Fewer U.S. teens smoking, doing drugs … and drinking milk

Surprise Most High Schoolers Are NOT Having Sex Survey Finds

American teens are less into sex and drugs but still gaining more weight: Study

That's according to the Center for Disease Control's Youth Risk Behavior Survey, which found the percentage of high schoolers in the USA who have had sex plummeted, from 47.8 percent in 2007 to 39.5 percent in 2017.

Many are at risk of contracting HIV and other sexually transmitted diseases, as well as become victims of violence.

"At the same time, the rate of violence and victimization they're experiencing hasn't gone down".

Researchers asked about 100 questions to more than 3.8 million high school students in more than 1,700 separate surveys on a wide range of health topics, including smoking, drugs and diet. A limitation of the data is that they are self-reported by the students, and they include only those in schools, not those who may be homeschooled.

In the latest report, the CDC compared the data collected between the years 1991 and 2017 which showed that there is a 20% decrease in the number of high school students who had alcohol, a 15% decrease in the students who had sex and a 6% decrease in students that use hallucinogenic drugs. "They're having fewer partners. They're more likely to use effective methods of hormonal birth control".

One-third of teens in the survey said they were obese or overweight, an increase from previous years.

Findings of a new government survey have revealed a seemingly tamer generation of teens.

The rates of attempt are highest among students in the LGBTQ community.

Among students who were now sexually active, 29 percent said either they or their partner used some type of long-acting, reversible birth control, such as an IUD, implant or birth control pills.

In 2017, 9.7 percent of students had four or more sexual partners, down from 14.9 percent a decade ago. The use of condoms among teens fell in 2017 to 53.8 percent, compared to the 62.8 percent in 2005.

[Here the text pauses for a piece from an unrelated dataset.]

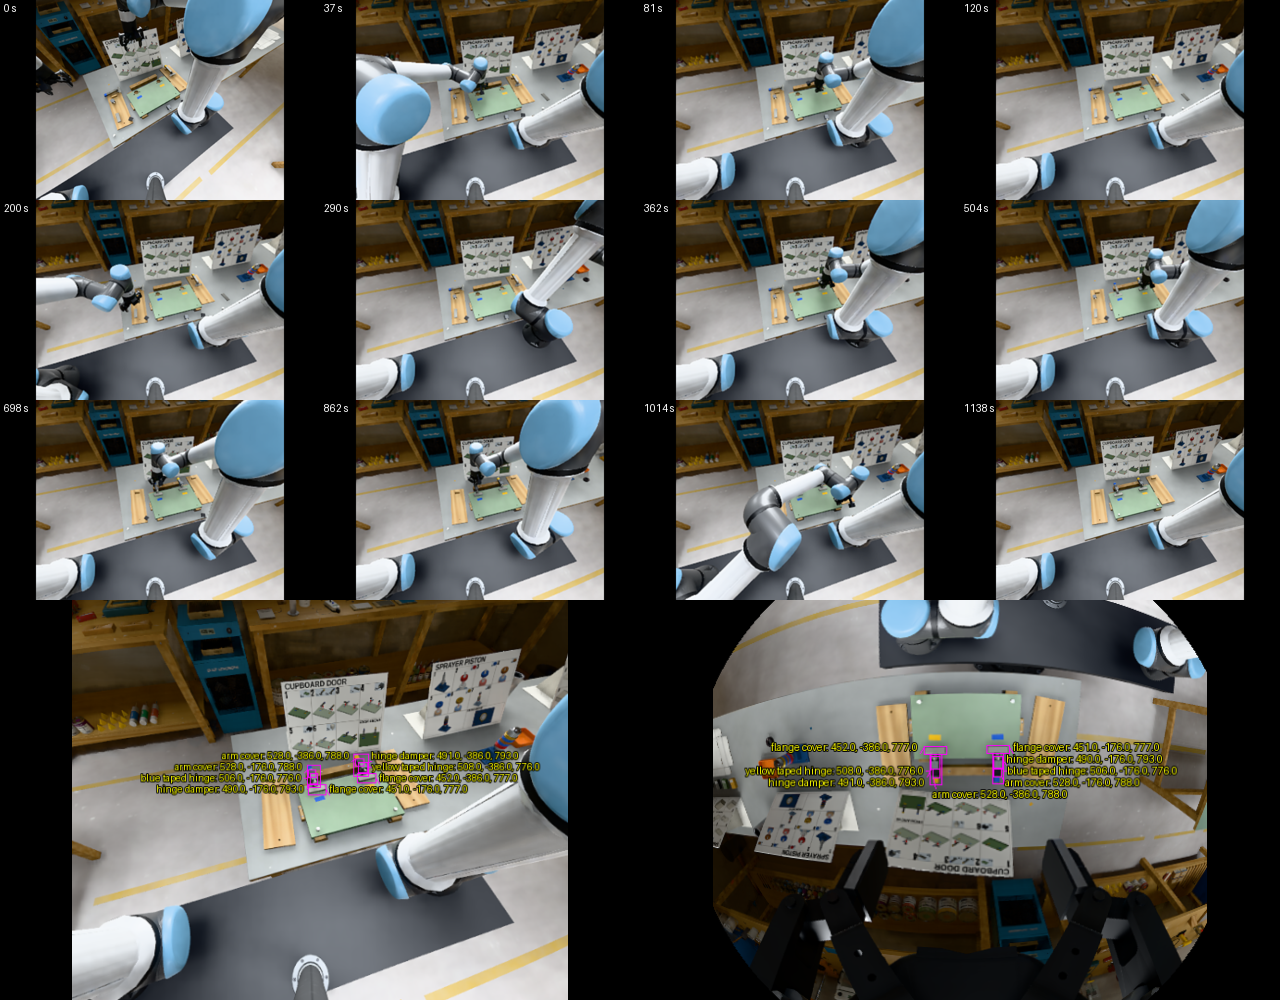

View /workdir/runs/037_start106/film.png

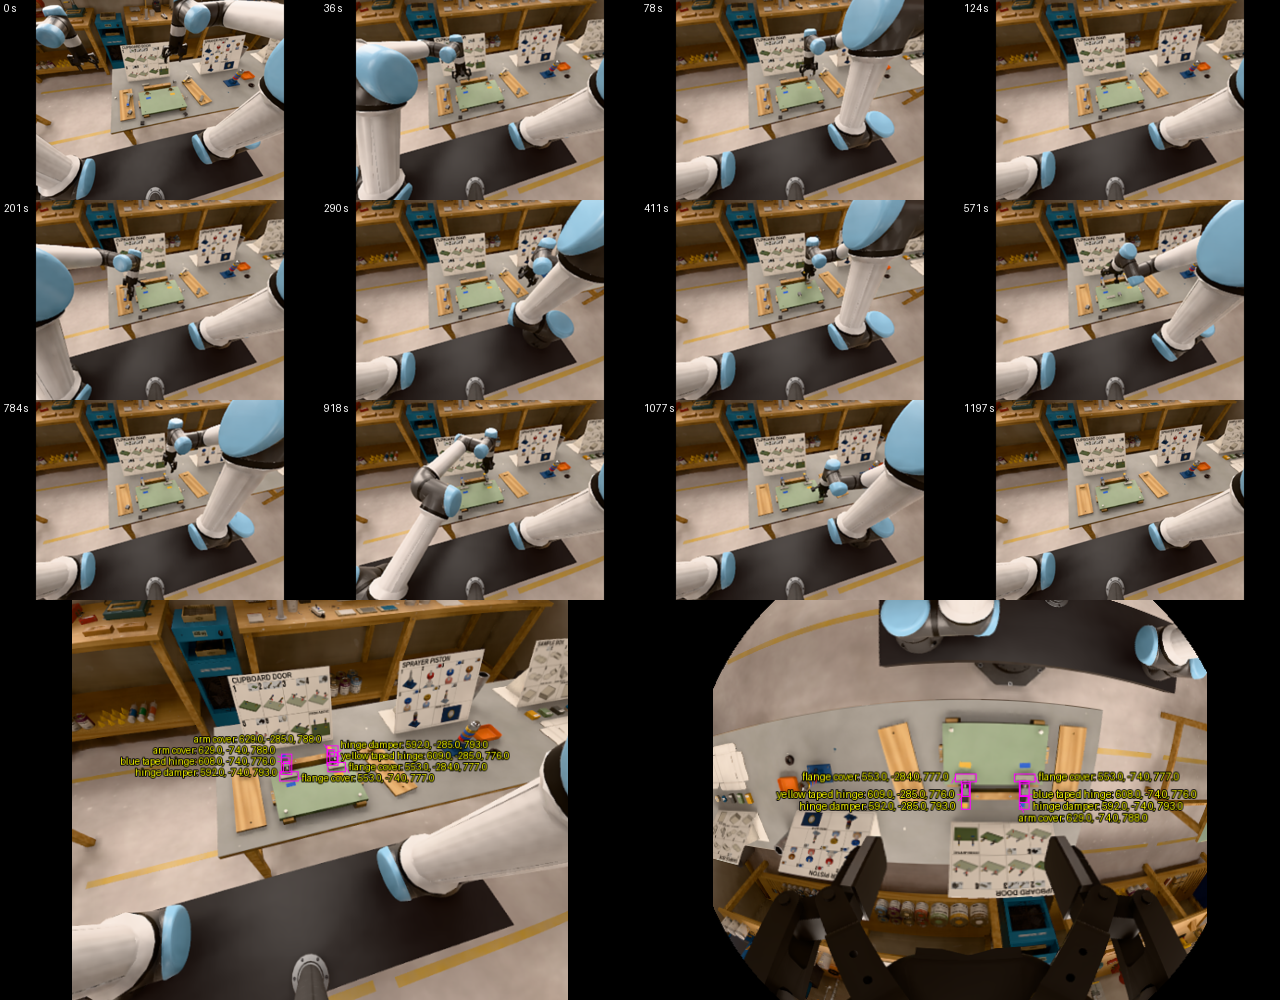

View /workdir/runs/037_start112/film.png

Fourteen percent reported use of prescription pain medication without prescription or in a different way than prescribed. However, about 1 in 7 said they'd taken opioids without prescription.

"Additionally, we need more focused curriculum to engage with students in a dialogue about decision-making, dispelling myths, and the science of opioids and the risks/benefits of use", Kapoor said. "All those are really positive directions". That compares to almost 15 percent in 2007.

Since the year 1991, there has been an increase in the number of students who feel "sad" or even "hopeless" and since the year 2007, there has been a resurgence of suicide thoughts. That finding is "very concerning", Ethier said.

An estimated one in 10 female students and one in 28 male students reported having been physically coerced to have sex, according to the report.

Nationwide, 17.2 percent of students had seriously considered attempting suicide during the 12 months prior to the survey. "That's a very disturbing trends to see", said Dr. Bela Sood, a child and adolescent psychiatrist and senior professor for child and mental health policy at the Virginia Treatment Center for Children at Virginia Commonwealth University in Richmond. Other CDC data show completed teen suicides have been rising in recent years, along with a rise in adult suicides. "I think that's the implication of these statistics, that they tell you where to put your efforts".

"The health of our youth reflects the nation's well-being", CDC Director Dr. Robert Redfield said in an agency news release.

Overall, teens are practicing a number of more conservative behaviors.